HERBED TROUT WITH LEMON BUTTER



Herbed Trout With Lemon Butter image

I'm far to lazy to bone trout! I just stuff them with the onion mix and brush well with the lemon butter. It works for me.

Provided by Annacia

Categories     Trout

Time 35m

Yield 4 serving(s)

Number Of Ingredients 10

4 (8 -10 ounce) rainbow trout
1/4 cup butter, melted
1 teaspoon finely shredded lemon peel (set aside)
3 tablespoons lemon juice
1/4 cup finely chopped onion
1 tablespoon snipped fresh rosemary or 1 tablespoon tarragon
1/2 teaspoon salt
1/4 teaspoon black pepper
snipped fresh parsley (optional)
lemon wedge

Steps:

  • Thaw fish, if frozen. Rinse fish; pat dry with paper towels.
  • On a cutting board, spread each fish open, skin side down.
  • In a small bowl stir together melted butter and lemon juice.
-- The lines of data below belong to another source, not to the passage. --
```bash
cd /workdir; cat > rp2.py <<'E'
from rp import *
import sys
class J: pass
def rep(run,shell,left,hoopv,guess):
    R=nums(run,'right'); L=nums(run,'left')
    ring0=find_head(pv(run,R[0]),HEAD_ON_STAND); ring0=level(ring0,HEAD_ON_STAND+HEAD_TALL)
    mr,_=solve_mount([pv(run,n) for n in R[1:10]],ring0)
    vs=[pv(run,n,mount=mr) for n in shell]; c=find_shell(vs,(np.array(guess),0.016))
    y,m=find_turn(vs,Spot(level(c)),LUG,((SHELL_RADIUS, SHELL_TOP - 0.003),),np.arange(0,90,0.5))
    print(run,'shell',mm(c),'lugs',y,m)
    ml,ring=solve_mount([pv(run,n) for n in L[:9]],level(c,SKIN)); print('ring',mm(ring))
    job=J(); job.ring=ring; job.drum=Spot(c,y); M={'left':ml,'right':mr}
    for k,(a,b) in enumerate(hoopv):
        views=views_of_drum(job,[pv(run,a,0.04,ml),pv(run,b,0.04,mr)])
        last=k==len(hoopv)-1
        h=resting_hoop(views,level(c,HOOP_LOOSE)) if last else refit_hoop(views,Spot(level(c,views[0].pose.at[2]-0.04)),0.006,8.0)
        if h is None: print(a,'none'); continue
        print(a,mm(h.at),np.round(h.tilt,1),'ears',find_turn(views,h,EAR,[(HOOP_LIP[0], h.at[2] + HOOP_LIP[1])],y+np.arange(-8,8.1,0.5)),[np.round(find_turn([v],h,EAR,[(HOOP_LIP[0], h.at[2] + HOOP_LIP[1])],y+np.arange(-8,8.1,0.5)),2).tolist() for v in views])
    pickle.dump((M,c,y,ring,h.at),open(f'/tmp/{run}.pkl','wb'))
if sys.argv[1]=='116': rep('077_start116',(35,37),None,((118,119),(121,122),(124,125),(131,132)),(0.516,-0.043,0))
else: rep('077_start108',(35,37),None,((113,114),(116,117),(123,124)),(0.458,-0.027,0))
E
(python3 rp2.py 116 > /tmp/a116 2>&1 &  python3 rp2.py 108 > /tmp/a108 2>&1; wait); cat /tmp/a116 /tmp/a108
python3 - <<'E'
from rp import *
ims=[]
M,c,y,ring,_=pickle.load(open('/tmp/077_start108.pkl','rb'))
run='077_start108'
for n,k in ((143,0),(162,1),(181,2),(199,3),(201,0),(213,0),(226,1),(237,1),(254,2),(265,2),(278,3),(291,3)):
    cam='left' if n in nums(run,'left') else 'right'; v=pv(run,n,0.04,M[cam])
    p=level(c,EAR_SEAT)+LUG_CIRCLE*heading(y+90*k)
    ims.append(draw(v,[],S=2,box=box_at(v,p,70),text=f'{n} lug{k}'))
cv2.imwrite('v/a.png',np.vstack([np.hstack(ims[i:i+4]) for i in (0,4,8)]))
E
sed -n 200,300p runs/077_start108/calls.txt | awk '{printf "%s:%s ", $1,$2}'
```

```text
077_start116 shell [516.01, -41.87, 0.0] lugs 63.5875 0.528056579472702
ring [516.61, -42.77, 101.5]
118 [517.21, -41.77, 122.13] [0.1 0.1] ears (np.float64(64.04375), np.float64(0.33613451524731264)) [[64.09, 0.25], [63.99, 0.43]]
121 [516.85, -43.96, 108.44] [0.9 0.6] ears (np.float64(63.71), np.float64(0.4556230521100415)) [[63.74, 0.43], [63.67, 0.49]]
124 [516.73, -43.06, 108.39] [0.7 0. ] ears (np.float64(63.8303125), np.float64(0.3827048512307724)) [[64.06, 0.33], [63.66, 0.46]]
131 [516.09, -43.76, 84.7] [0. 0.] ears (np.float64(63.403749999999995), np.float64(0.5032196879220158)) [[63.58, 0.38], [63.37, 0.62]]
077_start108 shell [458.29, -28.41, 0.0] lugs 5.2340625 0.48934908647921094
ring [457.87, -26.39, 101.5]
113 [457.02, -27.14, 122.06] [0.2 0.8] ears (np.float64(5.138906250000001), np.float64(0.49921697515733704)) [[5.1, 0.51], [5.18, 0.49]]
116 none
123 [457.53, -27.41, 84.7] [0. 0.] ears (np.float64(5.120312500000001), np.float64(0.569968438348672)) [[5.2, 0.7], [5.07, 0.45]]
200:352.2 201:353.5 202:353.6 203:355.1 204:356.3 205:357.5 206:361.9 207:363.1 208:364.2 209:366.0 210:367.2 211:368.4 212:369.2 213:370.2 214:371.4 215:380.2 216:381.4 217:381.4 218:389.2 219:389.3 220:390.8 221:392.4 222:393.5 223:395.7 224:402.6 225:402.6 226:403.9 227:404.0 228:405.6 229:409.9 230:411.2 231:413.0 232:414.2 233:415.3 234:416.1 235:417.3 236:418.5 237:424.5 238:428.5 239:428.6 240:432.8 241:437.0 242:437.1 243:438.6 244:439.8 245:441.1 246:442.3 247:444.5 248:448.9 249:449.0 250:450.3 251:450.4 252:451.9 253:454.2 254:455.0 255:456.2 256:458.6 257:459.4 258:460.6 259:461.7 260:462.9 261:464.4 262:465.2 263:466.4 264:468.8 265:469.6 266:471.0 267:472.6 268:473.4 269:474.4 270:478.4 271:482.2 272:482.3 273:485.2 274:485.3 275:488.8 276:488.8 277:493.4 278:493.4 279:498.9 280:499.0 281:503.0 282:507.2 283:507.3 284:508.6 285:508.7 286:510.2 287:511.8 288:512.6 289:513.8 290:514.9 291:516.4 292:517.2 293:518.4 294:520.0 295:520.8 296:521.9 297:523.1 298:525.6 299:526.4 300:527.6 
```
Set half of the butter mixture aside. Brush remaining half of the butter mixture over fish.
  • In a small bowl stir together onion, rosemary, lemon peel, salt, and pepper. Sprinkle onion mixture over fish.
  • Fold fish closed. Place fish on a greased 15x10x1-inch baking pan.
  • Bake in a 450 degree F oven for 15 minutes or until fish begins to flake when tested with a fork.
  • If desired, sprinkle fish with parsley. Serve fish with lemon wedges and reserved butter mixture.